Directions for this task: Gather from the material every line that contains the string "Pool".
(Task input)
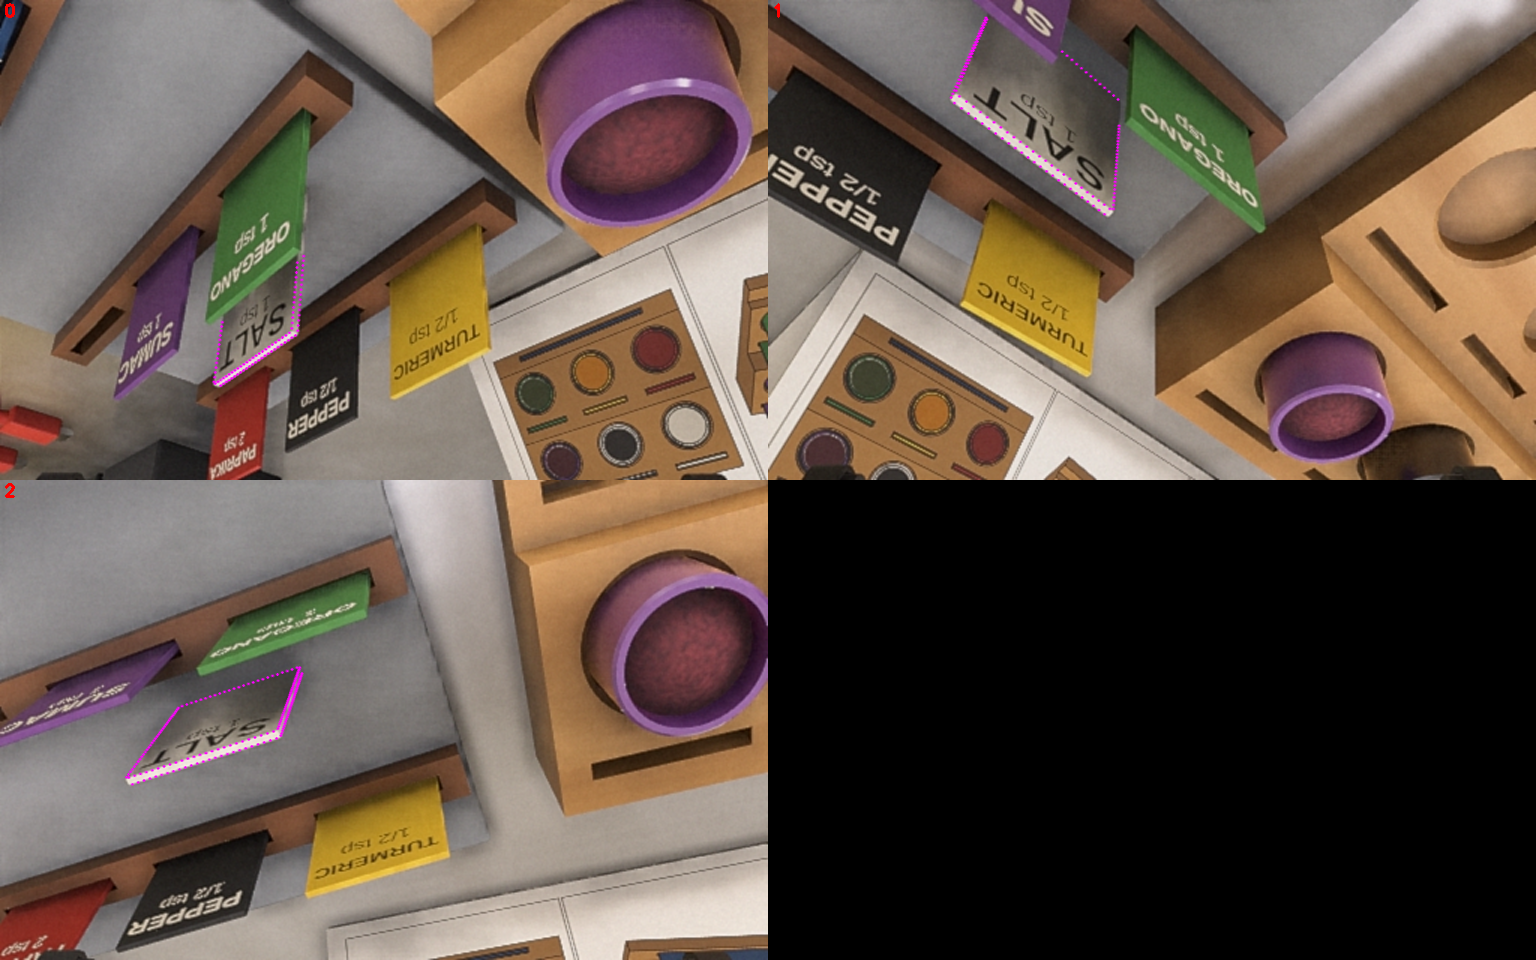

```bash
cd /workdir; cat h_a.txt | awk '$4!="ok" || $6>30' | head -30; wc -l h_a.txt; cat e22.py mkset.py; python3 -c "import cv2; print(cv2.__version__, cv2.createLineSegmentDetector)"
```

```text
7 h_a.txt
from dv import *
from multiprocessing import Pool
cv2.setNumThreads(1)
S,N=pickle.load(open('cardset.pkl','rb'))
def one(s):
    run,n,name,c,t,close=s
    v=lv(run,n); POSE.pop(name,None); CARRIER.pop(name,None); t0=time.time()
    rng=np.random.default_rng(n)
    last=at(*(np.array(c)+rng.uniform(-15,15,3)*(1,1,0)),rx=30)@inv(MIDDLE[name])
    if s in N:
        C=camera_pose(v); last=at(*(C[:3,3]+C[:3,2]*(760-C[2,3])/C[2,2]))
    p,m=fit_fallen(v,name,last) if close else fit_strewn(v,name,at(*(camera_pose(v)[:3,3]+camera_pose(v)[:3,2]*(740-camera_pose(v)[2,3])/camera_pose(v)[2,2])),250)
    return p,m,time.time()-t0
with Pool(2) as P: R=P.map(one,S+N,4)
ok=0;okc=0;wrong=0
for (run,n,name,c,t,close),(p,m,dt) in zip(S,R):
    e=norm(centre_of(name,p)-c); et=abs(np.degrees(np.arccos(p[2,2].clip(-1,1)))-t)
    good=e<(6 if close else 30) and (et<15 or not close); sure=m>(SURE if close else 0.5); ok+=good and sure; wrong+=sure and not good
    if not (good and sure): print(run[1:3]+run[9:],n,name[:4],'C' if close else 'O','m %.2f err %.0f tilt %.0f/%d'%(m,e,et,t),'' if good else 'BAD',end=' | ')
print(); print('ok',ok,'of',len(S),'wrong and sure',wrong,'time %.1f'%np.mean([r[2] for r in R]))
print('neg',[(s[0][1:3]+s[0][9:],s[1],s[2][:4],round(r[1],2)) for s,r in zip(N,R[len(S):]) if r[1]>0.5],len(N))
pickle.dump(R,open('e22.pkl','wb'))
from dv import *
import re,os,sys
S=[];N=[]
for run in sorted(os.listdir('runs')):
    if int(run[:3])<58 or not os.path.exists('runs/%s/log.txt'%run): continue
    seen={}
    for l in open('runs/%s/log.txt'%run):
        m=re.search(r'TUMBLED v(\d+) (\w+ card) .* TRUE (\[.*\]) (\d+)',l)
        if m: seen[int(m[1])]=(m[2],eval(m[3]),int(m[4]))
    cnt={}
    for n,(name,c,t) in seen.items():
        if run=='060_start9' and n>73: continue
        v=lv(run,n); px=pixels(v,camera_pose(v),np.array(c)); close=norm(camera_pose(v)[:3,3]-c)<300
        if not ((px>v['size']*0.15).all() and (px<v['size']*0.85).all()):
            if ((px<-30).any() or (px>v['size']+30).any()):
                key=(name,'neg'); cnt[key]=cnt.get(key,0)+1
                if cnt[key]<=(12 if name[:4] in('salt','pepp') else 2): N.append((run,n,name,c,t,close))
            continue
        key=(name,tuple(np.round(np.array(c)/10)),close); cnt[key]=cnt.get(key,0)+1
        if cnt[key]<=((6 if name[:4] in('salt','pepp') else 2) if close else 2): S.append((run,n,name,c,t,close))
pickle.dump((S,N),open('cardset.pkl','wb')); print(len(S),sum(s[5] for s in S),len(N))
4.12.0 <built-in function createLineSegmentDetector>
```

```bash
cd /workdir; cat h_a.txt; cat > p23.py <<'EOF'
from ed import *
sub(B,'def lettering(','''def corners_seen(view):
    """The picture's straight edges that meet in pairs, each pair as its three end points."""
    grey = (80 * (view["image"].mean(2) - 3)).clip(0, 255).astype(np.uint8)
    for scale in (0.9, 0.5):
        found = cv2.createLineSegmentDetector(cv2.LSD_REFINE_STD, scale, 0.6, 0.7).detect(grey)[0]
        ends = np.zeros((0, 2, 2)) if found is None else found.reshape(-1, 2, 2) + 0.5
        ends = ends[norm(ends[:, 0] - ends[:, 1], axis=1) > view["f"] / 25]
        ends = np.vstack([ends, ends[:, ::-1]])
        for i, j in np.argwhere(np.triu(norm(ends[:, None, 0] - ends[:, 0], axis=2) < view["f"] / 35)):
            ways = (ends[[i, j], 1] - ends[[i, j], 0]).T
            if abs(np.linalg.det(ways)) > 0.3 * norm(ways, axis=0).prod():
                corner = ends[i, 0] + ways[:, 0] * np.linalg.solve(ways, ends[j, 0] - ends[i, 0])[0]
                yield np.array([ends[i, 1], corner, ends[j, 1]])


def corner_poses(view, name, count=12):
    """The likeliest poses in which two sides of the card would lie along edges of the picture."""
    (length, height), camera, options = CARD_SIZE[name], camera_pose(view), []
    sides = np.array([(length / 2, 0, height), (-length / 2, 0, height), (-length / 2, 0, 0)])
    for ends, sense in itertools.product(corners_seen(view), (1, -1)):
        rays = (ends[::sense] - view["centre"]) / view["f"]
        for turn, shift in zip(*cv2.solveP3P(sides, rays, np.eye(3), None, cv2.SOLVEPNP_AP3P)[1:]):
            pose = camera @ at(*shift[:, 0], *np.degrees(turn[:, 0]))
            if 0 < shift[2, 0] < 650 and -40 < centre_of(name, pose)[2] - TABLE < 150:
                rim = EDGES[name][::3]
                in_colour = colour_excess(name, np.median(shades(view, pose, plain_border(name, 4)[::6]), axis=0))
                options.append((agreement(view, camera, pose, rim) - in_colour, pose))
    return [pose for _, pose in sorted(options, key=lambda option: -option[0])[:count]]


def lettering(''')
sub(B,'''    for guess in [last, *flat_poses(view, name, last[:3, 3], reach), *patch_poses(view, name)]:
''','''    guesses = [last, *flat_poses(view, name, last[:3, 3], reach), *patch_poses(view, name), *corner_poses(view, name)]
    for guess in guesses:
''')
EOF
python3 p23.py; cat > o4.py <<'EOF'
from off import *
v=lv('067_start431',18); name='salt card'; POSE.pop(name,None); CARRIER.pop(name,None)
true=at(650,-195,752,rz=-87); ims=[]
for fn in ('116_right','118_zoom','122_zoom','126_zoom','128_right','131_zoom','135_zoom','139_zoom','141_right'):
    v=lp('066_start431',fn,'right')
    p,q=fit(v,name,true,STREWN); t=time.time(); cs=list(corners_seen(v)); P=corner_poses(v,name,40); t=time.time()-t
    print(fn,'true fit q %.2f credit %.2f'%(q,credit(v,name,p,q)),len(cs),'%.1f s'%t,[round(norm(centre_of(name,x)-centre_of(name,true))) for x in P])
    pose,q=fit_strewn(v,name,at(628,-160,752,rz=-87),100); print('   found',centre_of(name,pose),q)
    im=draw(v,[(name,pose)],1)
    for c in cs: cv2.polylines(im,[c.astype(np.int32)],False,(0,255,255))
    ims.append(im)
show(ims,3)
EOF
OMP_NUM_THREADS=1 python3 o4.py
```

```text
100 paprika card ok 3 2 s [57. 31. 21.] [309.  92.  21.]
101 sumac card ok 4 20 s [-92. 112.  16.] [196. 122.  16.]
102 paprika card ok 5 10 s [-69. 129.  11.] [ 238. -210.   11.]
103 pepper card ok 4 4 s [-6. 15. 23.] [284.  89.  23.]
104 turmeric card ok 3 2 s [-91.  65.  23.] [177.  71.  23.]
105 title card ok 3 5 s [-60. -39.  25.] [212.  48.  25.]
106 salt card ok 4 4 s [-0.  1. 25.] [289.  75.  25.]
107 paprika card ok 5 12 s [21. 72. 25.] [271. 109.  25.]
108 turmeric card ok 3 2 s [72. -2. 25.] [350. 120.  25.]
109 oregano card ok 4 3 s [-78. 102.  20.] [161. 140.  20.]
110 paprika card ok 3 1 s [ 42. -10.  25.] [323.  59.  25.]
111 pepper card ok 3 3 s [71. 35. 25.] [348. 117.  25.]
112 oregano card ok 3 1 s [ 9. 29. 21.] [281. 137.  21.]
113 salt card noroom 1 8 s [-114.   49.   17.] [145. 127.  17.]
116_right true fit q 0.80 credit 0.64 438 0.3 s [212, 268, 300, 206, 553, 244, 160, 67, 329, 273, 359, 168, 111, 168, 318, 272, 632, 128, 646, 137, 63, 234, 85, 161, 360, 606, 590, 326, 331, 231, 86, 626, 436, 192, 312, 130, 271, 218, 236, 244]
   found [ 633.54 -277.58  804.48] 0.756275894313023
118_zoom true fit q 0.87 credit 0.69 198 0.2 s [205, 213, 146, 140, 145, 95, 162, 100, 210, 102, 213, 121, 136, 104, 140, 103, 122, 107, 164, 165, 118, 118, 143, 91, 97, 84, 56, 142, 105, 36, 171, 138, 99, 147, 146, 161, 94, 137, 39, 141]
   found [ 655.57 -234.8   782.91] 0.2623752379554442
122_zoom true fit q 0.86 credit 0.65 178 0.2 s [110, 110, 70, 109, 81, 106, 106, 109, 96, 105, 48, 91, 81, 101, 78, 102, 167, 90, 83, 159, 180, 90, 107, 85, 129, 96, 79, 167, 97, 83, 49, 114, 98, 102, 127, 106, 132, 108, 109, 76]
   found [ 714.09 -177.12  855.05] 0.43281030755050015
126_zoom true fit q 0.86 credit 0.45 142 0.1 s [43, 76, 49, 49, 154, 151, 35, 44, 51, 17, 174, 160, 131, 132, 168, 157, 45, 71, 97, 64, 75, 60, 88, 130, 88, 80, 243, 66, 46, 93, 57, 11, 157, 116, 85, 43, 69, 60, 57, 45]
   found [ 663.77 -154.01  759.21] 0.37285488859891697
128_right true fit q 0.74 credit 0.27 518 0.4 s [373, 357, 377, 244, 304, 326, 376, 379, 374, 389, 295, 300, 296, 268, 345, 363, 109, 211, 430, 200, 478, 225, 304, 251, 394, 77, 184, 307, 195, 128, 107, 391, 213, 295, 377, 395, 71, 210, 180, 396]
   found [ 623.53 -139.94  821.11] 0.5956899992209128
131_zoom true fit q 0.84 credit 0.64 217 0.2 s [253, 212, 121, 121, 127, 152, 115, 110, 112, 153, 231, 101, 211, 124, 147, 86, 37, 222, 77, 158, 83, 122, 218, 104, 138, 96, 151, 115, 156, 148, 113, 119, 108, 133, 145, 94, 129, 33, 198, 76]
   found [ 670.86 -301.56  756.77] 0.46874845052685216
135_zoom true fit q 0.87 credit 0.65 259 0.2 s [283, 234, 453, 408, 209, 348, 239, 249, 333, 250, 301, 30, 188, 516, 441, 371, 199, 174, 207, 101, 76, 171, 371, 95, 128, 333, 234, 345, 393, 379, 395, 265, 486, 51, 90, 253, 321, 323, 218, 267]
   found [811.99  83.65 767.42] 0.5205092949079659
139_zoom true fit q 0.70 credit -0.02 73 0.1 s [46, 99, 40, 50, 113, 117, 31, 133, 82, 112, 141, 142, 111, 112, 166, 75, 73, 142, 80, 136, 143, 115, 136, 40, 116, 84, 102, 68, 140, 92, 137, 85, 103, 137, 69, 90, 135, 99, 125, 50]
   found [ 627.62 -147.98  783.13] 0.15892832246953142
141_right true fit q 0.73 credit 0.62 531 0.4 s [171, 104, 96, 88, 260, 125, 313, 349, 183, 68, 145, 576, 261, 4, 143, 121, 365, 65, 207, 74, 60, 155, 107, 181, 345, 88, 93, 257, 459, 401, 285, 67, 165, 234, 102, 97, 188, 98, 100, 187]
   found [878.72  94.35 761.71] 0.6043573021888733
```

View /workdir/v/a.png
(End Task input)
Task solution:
from multiprocessing import Pool
with Pool(2) as P: R=P.map(one,S+N,4)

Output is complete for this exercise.